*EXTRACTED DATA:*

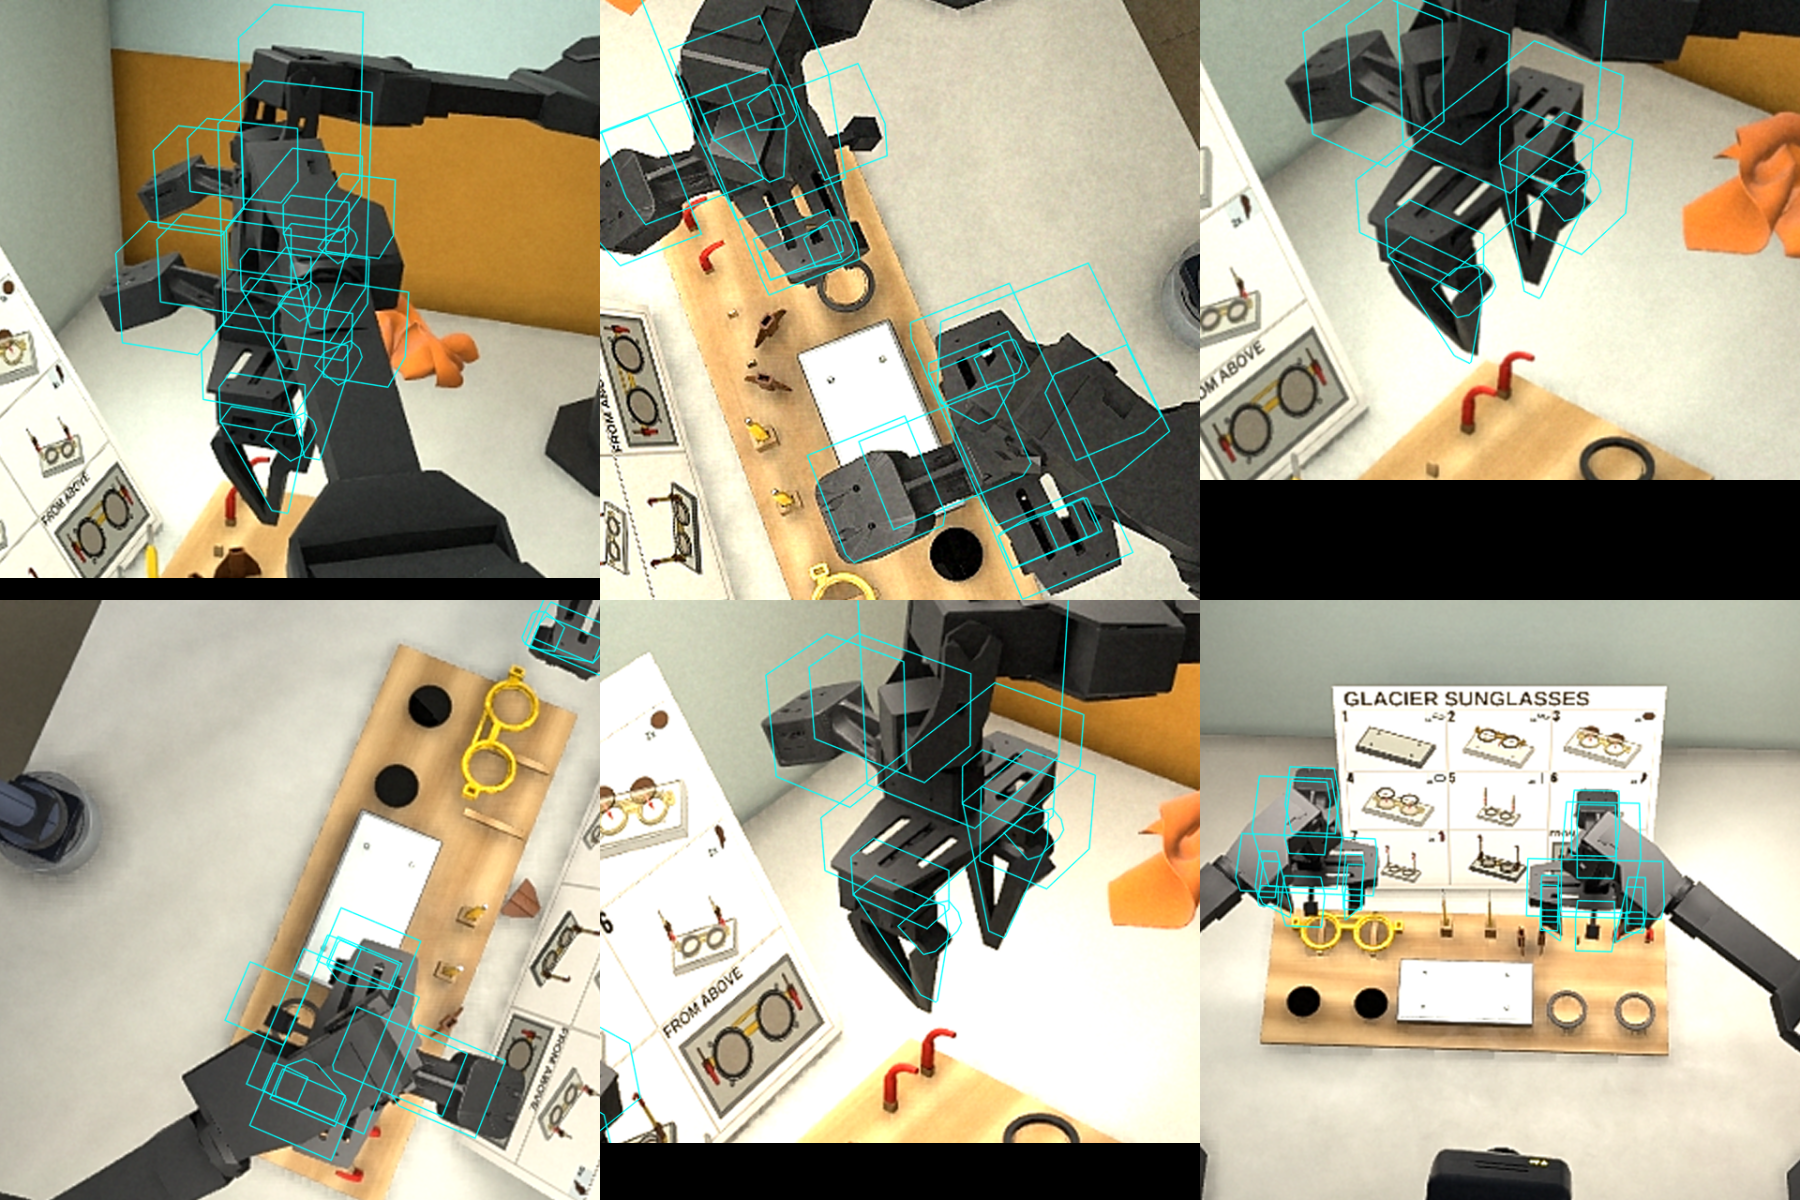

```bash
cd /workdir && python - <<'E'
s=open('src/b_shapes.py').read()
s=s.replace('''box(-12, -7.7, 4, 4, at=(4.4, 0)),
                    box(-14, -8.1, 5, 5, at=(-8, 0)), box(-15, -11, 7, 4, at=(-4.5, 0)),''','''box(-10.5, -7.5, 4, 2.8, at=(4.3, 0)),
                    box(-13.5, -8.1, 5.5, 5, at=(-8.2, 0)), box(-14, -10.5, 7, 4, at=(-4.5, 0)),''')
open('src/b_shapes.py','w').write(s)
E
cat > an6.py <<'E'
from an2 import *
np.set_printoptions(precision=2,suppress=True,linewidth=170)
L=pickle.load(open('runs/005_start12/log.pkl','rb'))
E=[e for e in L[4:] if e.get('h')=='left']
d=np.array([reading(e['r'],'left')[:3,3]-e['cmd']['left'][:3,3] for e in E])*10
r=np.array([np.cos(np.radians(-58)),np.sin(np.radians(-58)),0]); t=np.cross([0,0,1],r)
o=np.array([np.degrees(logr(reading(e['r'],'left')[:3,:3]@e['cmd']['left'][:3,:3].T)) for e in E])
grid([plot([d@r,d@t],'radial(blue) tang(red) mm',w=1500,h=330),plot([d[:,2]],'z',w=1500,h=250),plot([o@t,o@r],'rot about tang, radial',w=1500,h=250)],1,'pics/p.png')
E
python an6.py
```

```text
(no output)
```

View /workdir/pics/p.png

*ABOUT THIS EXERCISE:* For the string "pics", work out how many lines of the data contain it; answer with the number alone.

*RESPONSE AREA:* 2